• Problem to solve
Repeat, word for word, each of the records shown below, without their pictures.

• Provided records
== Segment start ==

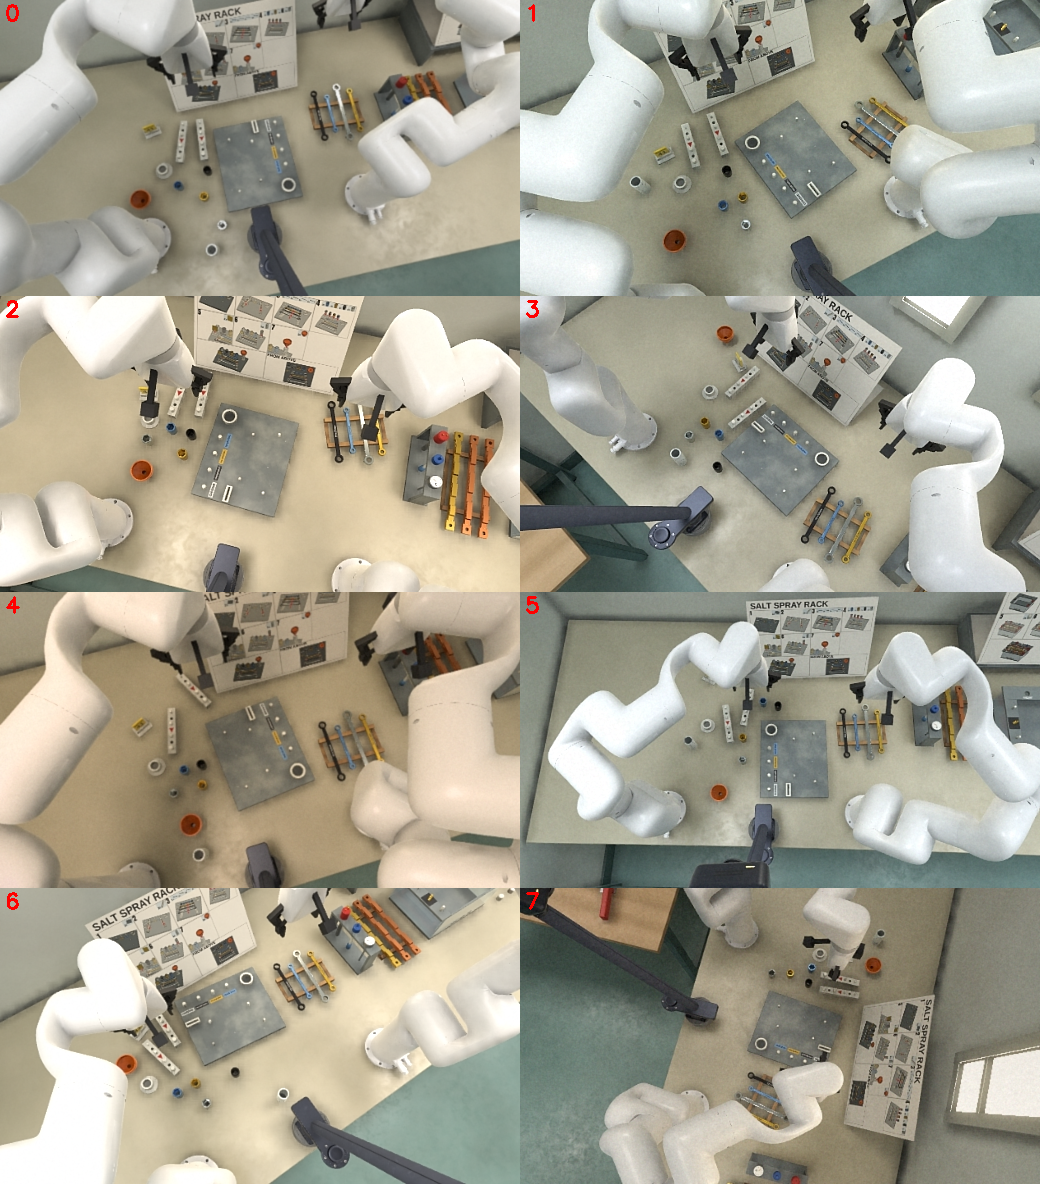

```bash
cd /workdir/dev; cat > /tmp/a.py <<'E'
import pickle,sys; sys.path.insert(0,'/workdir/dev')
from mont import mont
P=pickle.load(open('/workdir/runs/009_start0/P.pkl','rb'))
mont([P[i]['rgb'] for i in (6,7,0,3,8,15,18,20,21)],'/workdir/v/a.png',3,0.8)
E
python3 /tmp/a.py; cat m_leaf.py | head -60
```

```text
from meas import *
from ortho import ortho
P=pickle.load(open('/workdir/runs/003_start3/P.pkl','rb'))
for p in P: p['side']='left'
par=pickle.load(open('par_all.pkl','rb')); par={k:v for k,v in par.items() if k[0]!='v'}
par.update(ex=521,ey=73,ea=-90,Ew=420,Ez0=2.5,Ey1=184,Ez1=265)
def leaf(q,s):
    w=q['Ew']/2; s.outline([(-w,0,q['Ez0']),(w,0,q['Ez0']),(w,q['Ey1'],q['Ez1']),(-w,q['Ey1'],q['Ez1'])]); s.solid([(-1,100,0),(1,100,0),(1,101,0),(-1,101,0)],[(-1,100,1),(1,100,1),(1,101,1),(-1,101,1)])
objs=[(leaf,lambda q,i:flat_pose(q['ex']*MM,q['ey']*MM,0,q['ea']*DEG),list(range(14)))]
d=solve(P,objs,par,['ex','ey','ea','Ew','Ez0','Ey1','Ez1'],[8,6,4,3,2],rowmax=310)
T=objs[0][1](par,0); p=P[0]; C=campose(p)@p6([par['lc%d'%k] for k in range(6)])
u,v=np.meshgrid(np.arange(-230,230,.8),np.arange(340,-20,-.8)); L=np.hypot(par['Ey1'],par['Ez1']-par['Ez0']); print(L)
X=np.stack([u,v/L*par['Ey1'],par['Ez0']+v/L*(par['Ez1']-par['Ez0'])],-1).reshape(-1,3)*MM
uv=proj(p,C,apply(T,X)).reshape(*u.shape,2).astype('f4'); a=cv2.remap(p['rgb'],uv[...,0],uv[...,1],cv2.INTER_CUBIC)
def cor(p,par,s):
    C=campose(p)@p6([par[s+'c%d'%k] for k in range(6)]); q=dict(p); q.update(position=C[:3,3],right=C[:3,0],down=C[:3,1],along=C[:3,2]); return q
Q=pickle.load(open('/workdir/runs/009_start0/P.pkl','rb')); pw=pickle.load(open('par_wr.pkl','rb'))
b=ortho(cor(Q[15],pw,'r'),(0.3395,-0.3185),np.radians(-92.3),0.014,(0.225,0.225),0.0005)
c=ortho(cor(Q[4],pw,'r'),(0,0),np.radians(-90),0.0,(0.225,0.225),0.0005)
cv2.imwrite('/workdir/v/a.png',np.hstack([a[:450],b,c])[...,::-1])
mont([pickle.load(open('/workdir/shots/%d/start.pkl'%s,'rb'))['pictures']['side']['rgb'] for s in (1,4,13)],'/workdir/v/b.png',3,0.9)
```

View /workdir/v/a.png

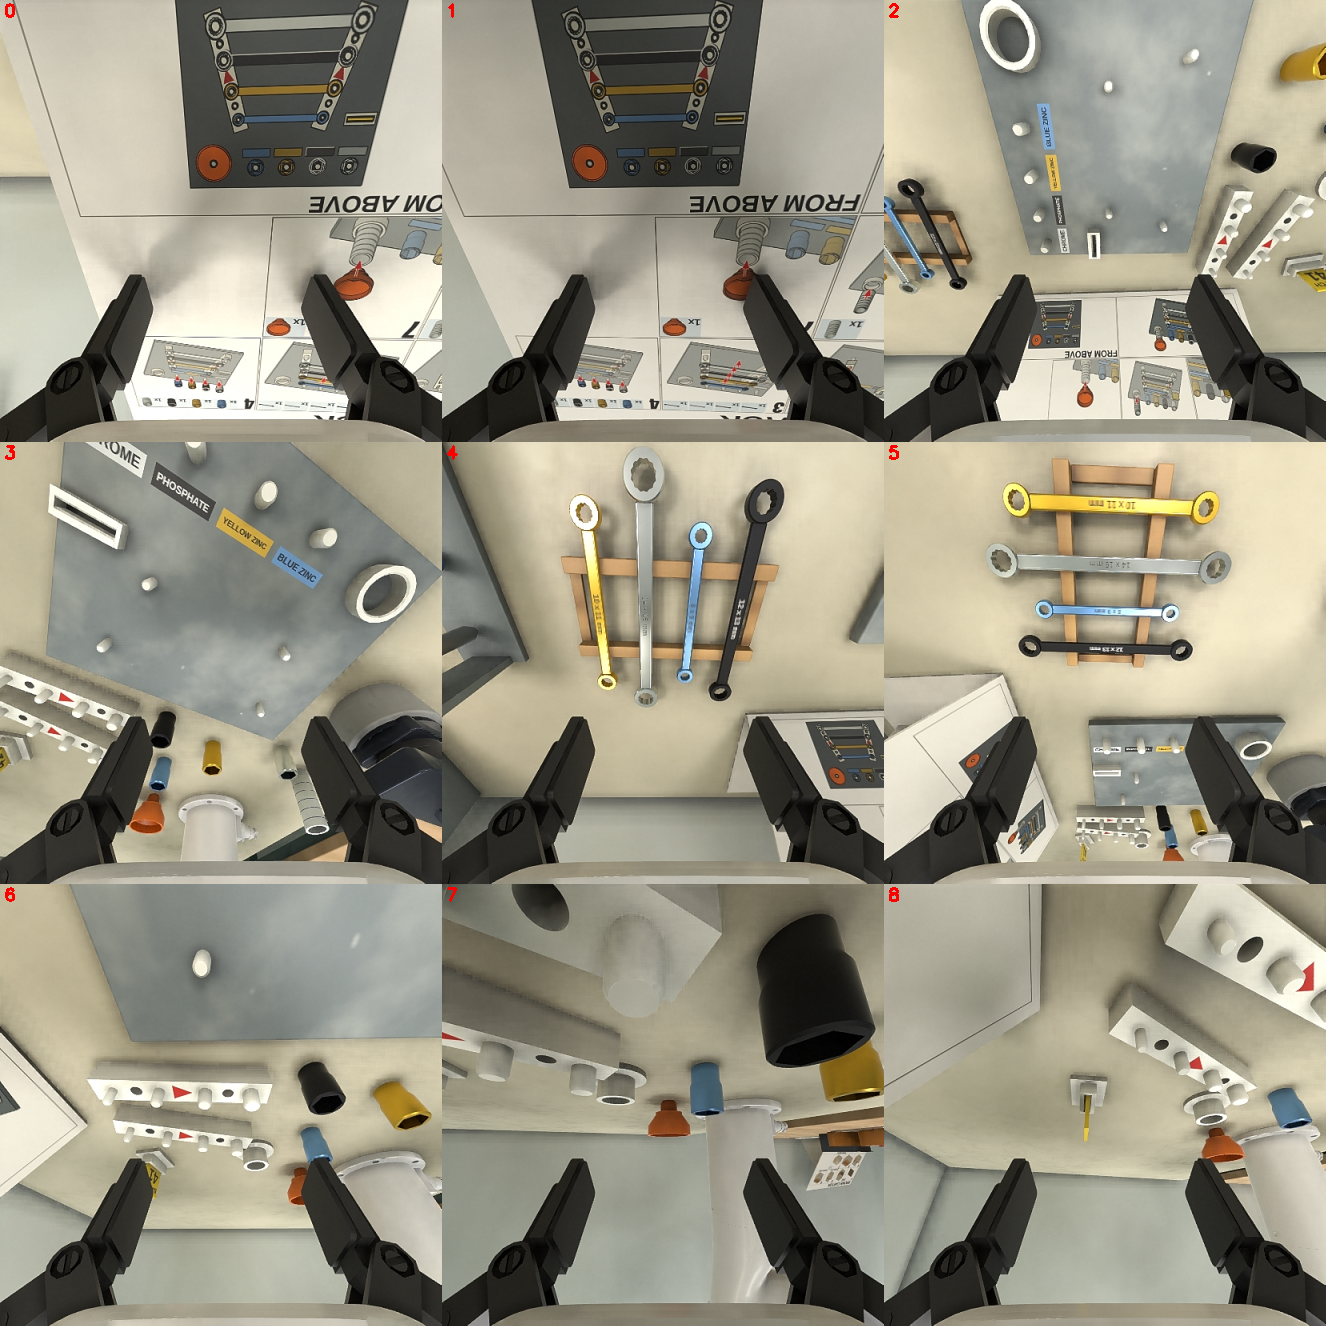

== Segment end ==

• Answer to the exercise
```bash
cd /workdir/dev; cat > /tmp/a.py <<'E'
import pickle,sys; sys.path.insert(0,'/workdir/dev')
from mont import mont
P=pickle.load(open('/workdir/runs/009_start0/P.pkl','rb'))
mont([P[i]['rgb'] for i in (6,7,0,3,8,15,18,20,21)],'/workdir/v/a.png',3,0.8)
E
python3 /tmp/a.py; cat m_leaf.py | head -60
```

```text
from meas import *
from ortho import ortho
P=pickle.load(open('/workdir/runs/003_start3/P.pkl','rb'))
for p in P: p['side']='left'
par=pickle.load(open('par_all.pkl','rb')); par={k:v for k,v in par.items() if k[0]!='v'}
par.update(ex=521,ey=73,ea=-90,Ew=420,Ez0=2.5,Ey1=184,Ez1=265)
def leaf(q,s):
    w=q['Ew']/2; s.outline([(-w,0,q['Ez0']),(w,0,q['Ez0']),(w,q['Ey1'],q['Ez1']),(-w,q['Ey1'],q['Ez1'])]); s.solid([(-1,100,0),(1,100,0),(1,101,0),(-1,101,0)],[(-1,100,1),(1,100,1),(1,101,1),(-1,101,1)])
objs=[(leaf,lambda q,i:flat_pose(q['ex']*MM,q['ey']*MM,0,q['ea']*DEG),list(range(14)))]
d=solve(P,objs,par,['ex','ey','ea','Ew','Ez0','Ey1','Ez1'],[8,6,4,3,2],rowmax=310)
T=objs[0][1](par,0); p=P[0]; C=campose(p)@p6([par['lc%d'%k] for k in range(6)])
u,v=np.meshgrid(np.arange(-230,230,.8),np.arange(340,-20,-.8)); L=np.hypot(par['Ey1'],par['Ez1']-par['Ez0']); print(L)
X=np.stack([u,v/L*par['Ey1'],par['Ez0']+v/L*(par['Ez1']-par['Ez0'])],-1).reshape(-1,3)*MM
uv=proj(p,C,apply(T,X)).reshape(*u.shape,2).astype('f4'); a=cv2.remap(p['rgb'],uv[...,0],uv[...,1],cv2.INTER_CUBIC)
def cor(p,par,s):
    C=campose(p)@p6([par[s+'c%d'%k] for k in range(6)]); q=dict(p); q.update(position=C[:3,3],right=C[:3,0],down=C[:3,1],along=C[:3,2]); return q
Q=pickle.load(open('/workdir/runs/009_start0/P.pkl','rb')); pw=pickle.load(open('par_wr.pkl','rb'))
b=ortho(cor(Q[15],pw,'r'),(0.3395,-0.3185),np.radians(-92.3),0.014,(0.225,0.225),0.0005)
c=ortho(cor(Q[4],pw,'r'),(0,0),np.radians(-90),0.0,(0.225,0.225),0.0005)
cv2.imwrite('/workdir/v/a.png',np.hstack([a[:450],b,c])[...,::-1])
mont([pickle.load(open('/workdir/shots/%d/start.pkl'%s,'rb'))['pictures']['side']['rgb'] for s in (1,4,13)],'/workdir/v/b.png',3,0.9)
```

View /workdir/v/a.png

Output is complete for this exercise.